Satellite images obtained by the Financial Times that are being examined by US intelligence show a roughly 1,500-acre construction site 30km south-west of Beijing with deep holes that military experts assess will house large, hardened bunkers to protect Chinese military leaders during any conflict — including potentially a nuclear war.
Several current and former US officials said the intelligence community was closely monitoring the site, which would be the world’s largest military command centre — and at least 10 times the size of the Pentagon.
The PLA is also rapidly expanding its nuclear weapons arsenal and working to better integrate its different branches. Military experts believe the PLA’s lack of integration is among its biggest weaknesses compared with the US armed forces.
8.Consulting Pay: What MBAs Earned In 2024:Poets and Quants
Consulting pay may have remained flat in 2024, but that doesn’t mean there weren’t big differences in compensation between levels of education and firms of choice. Take top of the market pay.

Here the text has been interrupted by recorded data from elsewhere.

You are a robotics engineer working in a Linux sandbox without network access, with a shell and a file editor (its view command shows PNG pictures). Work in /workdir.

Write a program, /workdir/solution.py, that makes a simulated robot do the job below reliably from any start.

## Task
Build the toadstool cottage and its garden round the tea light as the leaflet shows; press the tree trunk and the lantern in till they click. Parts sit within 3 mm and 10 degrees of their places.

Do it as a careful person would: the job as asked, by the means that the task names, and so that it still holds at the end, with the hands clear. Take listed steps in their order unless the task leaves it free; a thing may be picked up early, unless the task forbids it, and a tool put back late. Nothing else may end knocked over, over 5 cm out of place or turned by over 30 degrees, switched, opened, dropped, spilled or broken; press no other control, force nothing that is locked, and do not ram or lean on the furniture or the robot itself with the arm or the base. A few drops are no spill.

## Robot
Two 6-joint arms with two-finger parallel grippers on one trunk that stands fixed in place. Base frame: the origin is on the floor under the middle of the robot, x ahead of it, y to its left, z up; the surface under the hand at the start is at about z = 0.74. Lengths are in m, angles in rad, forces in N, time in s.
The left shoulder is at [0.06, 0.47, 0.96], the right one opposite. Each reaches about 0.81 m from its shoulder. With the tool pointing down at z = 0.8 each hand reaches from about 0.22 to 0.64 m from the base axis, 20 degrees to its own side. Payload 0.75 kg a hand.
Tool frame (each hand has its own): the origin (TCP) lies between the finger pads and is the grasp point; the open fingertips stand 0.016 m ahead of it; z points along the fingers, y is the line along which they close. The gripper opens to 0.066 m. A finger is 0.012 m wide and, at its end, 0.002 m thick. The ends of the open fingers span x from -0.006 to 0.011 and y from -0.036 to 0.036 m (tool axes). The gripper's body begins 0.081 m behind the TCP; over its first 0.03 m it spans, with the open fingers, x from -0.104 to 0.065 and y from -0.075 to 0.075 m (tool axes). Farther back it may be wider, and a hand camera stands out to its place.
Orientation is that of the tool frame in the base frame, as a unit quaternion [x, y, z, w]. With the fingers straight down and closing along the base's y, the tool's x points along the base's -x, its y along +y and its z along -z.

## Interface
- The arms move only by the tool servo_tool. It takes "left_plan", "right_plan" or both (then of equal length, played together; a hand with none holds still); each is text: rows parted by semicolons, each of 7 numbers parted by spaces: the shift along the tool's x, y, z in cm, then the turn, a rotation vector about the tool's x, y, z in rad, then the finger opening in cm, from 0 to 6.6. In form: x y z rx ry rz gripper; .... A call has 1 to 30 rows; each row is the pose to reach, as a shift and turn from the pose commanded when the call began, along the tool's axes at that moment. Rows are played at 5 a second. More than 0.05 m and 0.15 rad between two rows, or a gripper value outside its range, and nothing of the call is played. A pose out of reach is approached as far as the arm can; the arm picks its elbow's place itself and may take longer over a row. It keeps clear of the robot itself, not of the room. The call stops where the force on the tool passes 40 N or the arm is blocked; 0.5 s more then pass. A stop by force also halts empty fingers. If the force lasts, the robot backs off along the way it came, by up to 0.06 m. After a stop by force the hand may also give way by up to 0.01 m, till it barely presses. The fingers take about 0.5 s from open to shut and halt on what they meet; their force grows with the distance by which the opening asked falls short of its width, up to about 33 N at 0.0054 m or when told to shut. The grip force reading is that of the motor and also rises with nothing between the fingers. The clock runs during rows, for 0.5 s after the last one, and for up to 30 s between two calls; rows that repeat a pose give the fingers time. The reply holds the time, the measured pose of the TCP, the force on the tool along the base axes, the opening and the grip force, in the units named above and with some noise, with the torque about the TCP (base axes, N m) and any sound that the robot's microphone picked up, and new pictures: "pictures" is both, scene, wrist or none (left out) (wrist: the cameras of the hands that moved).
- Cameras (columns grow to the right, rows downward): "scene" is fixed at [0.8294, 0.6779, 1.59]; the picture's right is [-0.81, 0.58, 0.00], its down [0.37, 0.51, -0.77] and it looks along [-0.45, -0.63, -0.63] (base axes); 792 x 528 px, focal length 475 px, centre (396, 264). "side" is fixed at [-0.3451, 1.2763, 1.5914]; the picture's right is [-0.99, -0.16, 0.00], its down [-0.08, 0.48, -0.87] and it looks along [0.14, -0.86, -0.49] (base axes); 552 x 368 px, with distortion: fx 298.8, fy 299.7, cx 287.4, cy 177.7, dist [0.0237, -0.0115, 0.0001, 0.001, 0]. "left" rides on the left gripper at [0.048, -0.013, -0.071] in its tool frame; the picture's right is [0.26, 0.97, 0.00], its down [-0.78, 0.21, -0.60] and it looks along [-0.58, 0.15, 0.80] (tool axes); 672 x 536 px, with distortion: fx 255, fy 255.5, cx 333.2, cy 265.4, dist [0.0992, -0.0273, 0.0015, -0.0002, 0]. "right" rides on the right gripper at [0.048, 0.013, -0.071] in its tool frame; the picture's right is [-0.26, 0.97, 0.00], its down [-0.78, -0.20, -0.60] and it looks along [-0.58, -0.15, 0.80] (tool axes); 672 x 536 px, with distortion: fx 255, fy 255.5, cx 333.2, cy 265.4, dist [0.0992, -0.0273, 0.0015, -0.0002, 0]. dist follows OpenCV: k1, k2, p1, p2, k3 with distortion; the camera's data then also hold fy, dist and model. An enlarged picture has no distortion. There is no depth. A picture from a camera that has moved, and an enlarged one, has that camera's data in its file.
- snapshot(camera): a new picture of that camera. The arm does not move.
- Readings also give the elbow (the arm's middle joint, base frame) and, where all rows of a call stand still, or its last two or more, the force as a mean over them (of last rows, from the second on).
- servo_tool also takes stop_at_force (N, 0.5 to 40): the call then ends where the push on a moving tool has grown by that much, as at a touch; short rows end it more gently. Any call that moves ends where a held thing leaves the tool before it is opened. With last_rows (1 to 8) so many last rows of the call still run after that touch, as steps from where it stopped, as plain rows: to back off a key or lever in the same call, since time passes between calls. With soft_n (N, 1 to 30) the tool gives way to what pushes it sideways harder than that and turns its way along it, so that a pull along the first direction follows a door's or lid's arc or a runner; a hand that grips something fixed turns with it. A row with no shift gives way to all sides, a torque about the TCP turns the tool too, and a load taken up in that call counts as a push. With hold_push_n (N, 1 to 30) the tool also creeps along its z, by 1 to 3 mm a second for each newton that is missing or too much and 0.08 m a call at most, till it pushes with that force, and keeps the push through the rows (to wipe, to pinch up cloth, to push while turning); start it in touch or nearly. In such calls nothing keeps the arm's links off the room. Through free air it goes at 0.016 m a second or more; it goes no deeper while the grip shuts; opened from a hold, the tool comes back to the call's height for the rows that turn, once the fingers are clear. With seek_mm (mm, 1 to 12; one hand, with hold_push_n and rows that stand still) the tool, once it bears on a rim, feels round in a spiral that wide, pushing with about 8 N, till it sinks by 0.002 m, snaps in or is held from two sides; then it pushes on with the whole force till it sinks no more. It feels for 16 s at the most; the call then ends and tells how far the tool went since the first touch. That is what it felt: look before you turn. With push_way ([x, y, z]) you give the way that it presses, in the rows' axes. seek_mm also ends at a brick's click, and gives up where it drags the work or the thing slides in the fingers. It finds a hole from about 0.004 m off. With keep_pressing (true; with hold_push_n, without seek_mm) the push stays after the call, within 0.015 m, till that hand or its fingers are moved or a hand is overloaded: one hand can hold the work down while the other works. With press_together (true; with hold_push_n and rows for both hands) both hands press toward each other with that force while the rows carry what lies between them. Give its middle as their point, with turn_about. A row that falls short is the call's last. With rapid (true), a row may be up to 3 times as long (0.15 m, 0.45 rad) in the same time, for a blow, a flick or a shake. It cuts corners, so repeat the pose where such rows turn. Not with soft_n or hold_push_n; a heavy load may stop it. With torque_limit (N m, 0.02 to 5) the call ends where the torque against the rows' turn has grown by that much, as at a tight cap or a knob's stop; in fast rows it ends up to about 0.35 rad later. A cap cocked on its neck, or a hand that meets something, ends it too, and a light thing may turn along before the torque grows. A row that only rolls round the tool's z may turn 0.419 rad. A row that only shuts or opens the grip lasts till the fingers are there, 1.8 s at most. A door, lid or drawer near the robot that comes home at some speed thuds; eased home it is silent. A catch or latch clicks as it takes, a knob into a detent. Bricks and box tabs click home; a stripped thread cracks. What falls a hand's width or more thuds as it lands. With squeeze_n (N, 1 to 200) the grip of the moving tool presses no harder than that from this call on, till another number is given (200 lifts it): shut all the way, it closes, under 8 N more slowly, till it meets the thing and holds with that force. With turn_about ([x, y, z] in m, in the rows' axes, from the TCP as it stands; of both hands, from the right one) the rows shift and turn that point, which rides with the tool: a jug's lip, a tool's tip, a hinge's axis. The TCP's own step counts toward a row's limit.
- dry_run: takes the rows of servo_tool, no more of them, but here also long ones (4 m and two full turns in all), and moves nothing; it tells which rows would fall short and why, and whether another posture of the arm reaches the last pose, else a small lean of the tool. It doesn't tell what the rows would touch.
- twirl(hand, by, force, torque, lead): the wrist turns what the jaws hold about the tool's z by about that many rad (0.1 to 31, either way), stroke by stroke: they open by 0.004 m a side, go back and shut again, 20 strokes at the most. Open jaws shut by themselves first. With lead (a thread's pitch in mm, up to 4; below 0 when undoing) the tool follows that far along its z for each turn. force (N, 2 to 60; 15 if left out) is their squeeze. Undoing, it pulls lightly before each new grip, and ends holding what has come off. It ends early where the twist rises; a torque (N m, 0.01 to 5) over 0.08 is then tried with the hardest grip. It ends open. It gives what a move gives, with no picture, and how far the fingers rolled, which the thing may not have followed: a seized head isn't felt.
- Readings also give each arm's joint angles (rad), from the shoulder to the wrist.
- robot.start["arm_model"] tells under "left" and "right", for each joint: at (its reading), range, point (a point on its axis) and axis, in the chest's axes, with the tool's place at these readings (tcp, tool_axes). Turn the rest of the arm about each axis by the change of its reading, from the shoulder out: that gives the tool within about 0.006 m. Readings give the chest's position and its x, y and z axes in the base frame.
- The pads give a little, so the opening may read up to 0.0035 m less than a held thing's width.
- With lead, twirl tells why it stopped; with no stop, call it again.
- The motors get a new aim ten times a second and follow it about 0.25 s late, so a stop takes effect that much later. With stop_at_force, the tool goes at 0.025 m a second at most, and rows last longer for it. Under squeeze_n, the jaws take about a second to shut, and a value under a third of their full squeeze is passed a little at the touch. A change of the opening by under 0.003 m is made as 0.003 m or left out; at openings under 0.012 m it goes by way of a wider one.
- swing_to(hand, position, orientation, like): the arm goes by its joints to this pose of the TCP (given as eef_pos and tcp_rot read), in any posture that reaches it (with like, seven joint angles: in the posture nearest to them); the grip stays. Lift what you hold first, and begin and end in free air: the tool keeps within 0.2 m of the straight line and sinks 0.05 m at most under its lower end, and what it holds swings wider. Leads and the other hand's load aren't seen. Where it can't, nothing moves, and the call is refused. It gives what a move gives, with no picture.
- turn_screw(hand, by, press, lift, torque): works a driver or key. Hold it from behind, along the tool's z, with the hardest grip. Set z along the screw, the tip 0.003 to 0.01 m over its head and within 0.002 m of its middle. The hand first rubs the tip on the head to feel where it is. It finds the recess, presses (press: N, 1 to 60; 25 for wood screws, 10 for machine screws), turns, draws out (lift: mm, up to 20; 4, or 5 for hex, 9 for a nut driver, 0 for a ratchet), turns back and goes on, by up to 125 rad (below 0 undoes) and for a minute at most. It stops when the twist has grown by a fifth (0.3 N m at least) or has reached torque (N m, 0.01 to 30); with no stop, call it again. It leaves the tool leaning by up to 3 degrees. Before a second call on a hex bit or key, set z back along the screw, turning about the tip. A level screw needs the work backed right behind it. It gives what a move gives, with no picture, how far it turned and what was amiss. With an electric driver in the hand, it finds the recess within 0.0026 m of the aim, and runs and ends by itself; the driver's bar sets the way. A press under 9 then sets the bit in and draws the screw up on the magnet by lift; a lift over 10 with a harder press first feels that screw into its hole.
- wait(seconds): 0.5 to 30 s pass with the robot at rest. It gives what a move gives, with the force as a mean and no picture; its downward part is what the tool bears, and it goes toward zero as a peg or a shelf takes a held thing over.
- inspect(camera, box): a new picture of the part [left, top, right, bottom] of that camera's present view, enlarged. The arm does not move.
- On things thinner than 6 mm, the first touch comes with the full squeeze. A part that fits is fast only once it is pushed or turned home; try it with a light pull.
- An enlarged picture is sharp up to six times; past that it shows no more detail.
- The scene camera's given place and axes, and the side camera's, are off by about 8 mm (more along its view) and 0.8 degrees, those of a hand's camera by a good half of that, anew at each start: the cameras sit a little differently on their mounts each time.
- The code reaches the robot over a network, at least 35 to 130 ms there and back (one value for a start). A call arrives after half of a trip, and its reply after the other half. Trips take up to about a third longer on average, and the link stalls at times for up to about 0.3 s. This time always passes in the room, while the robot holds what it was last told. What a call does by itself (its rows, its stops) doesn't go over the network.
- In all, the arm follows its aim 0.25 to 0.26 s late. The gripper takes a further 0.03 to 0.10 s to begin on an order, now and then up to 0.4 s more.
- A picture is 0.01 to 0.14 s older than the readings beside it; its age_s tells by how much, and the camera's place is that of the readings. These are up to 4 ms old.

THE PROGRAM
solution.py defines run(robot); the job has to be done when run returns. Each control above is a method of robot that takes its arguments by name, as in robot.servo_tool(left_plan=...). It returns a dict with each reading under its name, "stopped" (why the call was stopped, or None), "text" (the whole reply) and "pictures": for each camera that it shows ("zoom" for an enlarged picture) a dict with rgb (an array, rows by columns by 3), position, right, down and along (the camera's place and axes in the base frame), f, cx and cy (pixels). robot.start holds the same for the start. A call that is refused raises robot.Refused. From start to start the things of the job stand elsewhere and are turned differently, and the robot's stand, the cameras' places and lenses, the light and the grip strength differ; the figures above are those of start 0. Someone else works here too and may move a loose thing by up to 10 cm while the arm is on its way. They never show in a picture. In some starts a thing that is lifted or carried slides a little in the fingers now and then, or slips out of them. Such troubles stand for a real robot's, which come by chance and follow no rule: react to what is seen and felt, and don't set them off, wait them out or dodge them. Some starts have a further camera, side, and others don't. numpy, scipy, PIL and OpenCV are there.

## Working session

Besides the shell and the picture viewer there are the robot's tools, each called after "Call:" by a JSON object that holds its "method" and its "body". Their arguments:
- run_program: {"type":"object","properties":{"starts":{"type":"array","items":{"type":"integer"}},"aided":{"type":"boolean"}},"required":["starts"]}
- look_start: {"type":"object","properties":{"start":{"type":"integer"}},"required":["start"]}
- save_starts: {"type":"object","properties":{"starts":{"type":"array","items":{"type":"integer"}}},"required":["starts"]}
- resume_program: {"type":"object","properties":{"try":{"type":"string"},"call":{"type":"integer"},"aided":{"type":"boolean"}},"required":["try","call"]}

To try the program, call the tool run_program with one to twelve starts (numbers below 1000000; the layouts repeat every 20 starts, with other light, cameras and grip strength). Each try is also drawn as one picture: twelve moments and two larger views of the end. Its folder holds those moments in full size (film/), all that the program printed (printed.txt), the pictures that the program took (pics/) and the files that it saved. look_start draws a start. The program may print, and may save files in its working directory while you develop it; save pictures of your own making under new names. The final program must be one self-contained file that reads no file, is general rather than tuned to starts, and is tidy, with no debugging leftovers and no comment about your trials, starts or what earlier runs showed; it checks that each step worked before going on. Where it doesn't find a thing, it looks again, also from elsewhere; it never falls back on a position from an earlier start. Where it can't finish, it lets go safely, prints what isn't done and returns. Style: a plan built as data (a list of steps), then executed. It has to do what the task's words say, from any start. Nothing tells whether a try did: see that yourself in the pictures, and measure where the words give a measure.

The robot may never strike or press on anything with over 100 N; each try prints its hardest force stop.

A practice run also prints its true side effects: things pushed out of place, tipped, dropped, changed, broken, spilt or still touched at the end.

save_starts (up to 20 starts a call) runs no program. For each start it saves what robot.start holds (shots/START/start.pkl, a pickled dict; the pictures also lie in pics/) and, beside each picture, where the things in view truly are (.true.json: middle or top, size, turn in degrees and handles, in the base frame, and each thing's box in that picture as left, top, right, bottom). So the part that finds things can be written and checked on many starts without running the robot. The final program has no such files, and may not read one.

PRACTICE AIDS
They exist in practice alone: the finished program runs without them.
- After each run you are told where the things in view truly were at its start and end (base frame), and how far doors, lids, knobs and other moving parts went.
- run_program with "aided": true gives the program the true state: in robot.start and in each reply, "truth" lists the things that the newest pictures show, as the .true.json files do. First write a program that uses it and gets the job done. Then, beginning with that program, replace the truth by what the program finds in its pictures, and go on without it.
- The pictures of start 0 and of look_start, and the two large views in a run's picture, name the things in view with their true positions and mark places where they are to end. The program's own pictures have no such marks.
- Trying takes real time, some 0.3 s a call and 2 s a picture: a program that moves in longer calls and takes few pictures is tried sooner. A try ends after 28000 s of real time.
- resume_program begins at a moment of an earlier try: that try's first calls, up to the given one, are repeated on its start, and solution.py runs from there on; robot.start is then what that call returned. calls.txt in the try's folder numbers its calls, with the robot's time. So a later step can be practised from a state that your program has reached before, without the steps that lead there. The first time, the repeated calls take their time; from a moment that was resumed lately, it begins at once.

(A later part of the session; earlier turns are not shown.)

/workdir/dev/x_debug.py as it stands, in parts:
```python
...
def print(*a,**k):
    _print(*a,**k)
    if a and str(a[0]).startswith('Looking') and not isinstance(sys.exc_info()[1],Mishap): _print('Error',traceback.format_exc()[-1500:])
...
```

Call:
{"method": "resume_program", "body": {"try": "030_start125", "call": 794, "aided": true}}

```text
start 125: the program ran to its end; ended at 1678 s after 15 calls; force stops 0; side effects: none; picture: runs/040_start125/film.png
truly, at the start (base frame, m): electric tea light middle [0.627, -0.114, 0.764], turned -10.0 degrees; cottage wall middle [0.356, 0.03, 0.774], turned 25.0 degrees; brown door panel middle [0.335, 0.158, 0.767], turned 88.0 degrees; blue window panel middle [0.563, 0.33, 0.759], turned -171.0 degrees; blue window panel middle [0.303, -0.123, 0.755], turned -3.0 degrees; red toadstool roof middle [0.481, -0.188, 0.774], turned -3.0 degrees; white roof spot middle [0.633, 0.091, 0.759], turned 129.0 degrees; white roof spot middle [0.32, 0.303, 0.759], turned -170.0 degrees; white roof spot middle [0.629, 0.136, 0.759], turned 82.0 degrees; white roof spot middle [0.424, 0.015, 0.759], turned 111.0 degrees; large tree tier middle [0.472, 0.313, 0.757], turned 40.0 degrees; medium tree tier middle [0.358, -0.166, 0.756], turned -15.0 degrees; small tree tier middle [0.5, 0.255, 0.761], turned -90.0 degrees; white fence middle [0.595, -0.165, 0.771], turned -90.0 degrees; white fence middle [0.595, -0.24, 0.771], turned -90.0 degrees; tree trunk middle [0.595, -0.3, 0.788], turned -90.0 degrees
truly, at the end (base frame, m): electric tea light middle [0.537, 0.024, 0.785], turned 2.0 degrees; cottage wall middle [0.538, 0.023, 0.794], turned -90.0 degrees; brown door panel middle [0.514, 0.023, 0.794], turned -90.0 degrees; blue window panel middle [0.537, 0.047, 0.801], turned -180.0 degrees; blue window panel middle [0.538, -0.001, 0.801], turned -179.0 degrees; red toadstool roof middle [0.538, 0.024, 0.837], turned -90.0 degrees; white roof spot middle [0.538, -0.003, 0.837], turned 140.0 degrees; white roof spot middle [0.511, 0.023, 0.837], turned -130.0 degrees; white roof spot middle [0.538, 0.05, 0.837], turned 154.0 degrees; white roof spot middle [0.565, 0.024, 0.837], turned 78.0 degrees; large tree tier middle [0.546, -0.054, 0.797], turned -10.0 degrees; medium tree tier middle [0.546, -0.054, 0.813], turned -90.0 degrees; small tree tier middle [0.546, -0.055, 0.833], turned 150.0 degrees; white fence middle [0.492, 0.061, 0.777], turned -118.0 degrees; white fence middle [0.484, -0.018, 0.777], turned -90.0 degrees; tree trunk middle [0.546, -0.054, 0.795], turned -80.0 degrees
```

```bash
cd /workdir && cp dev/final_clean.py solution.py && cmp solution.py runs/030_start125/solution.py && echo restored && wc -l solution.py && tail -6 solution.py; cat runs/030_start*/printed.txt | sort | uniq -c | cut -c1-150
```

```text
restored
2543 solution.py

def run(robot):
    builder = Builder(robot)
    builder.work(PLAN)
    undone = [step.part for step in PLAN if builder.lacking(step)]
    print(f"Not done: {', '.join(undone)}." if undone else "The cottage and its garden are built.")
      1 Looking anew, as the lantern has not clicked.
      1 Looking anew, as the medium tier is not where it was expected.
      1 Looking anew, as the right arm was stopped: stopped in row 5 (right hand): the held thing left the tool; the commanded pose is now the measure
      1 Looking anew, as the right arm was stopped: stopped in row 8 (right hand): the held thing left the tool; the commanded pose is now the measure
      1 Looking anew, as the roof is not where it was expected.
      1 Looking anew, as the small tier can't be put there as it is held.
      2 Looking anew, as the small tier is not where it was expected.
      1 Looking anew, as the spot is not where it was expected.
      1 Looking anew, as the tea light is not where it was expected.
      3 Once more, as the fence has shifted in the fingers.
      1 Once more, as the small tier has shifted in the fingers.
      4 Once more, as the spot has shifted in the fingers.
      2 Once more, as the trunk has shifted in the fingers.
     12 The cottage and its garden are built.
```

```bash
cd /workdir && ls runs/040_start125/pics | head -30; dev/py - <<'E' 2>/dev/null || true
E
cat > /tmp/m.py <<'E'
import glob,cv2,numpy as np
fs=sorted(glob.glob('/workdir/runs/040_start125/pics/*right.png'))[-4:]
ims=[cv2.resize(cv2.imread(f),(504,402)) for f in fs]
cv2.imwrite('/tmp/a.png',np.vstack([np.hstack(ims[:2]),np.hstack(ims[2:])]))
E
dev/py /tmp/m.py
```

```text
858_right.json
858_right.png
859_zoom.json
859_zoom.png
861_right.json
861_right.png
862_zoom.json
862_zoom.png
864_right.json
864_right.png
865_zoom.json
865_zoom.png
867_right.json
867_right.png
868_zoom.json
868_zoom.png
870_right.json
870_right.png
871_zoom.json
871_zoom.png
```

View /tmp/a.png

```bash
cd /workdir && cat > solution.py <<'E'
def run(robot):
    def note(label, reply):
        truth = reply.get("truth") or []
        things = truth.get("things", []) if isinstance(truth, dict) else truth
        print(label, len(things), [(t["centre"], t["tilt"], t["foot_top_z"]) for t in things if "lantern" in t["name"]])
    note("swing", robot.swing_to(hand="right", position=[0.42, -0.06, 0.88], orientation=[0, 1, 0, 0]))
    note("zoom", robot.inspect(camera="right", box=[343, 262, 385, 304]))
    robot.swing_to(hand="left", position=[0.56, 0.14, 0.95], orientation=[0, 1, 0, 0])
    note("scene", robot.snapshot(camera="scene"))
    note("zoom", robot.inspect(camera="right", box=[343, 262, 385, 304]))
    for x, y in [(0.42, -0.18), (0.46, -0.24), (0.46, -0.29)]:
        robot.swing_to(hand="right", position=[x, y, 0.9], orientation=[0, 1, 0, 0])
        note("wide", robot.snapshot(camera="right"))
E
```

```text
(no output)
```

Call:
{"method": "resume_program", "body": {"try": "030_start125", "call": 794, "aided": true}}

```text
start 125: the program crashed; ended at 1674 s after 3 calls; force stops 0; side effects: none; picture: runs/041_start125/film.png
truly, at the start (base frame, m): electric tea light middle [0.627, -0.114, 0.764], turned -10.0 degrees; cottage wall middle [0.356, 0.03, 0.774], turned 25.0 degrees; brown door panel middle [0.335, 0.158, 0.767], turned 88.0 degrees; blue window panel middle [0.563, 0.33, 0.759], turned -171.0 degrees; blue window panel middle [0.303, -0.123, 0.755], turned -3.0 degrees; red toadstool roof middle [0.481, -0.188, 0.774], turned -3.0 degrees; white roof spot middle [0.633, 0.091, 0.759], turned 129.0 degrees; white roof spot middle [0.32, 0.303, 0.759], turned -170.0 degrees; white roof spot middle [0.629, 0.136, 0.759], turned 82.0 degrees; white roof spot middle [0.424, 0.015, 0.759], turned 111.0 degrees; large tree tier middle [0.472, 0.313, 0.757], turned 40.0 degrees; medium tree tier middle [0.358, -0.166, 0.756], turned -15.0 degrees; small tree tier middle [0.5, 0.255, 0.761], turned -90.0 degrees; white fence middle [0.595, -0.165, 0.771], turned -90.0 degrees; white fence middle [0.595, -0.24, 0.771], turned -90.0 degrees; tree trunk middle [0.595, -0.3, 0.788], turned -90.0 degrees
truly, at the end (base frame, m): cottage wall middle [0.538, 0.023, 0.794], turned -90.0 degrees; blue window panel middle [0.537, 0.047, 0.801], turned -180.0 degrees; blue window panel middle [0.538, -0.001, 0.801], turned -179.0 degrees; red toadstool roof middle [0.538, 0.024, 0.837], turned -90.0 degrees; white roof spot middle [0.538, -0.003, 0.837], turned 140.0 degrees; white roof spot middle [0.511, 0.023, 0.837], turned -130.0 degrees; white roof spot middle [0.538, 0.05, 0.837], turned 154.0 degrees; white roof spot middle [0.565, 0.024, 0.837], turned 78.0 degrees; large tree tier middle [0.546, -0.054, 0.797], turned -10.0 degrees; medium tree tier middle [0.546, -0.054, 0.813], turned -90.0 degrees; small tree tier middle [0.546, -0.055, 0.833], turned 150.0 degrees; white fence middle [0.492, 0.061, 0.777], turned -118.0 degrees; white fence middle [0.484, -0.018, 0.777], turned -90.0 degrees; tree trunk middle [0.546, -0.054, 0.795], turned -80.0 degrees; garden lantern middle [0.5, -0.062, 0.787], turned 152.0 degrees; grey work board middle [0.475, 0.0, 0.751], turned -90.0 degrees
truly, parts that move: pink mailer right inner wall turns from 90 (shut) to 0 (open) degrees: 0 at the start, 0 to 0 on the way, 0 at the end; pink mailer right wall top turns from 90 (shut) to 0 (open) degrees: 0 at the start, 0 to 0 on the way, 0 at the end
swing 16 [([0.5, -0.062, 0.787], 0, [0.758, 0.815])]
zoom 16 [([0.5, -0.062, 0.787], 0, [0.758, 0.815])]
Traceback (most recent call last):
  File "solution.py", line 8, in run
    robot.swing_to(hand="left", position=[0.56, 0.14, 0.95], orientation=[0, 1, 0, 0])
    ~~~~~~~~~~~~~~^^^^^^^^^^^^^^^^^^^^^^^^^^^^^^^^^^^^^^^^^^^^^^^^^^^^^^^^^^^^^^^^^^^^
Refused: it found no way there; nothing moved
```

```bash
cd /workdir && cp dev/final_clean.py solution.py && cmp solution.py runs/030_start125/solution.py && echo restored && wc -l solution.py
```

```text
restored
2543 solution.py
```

According to Management Consulted data, MBAs can expect to top out at $192,000 in base. By the same token, their performance bonus and signing bonus can reach $63,000 and $35,000 respectively. That’s a major upgrade over bachelor’s degree holders who landed consulting jobs in 2024. Starting out, their base hit $112,000 at the high end – or $80,000 less than their MBA counterparts. And there was a similar drop-off in performance bonus ($30,000), and signing bonus ($5,000). Read on.
9.Big Tech woos Musk: Wall Street Journal
Amazon reportedly boosted its advertising spending on X and Apple is considering returning ads to the platform.
The two companies backed away in 2023 amid growing concerns about moderation policies and hate speech. Their apparent return is largely driven by changes in the political climate, The Wall Street Journal said:
The platform’s owner Elon Musk has : “emerged as one of the most powerful people in (US) President Trump’s orbit” and both business and national leaders are striving to improve their standing with him. It could result in a significant boost to X’s balance sheet after a long period of stagnant user and revenue growth.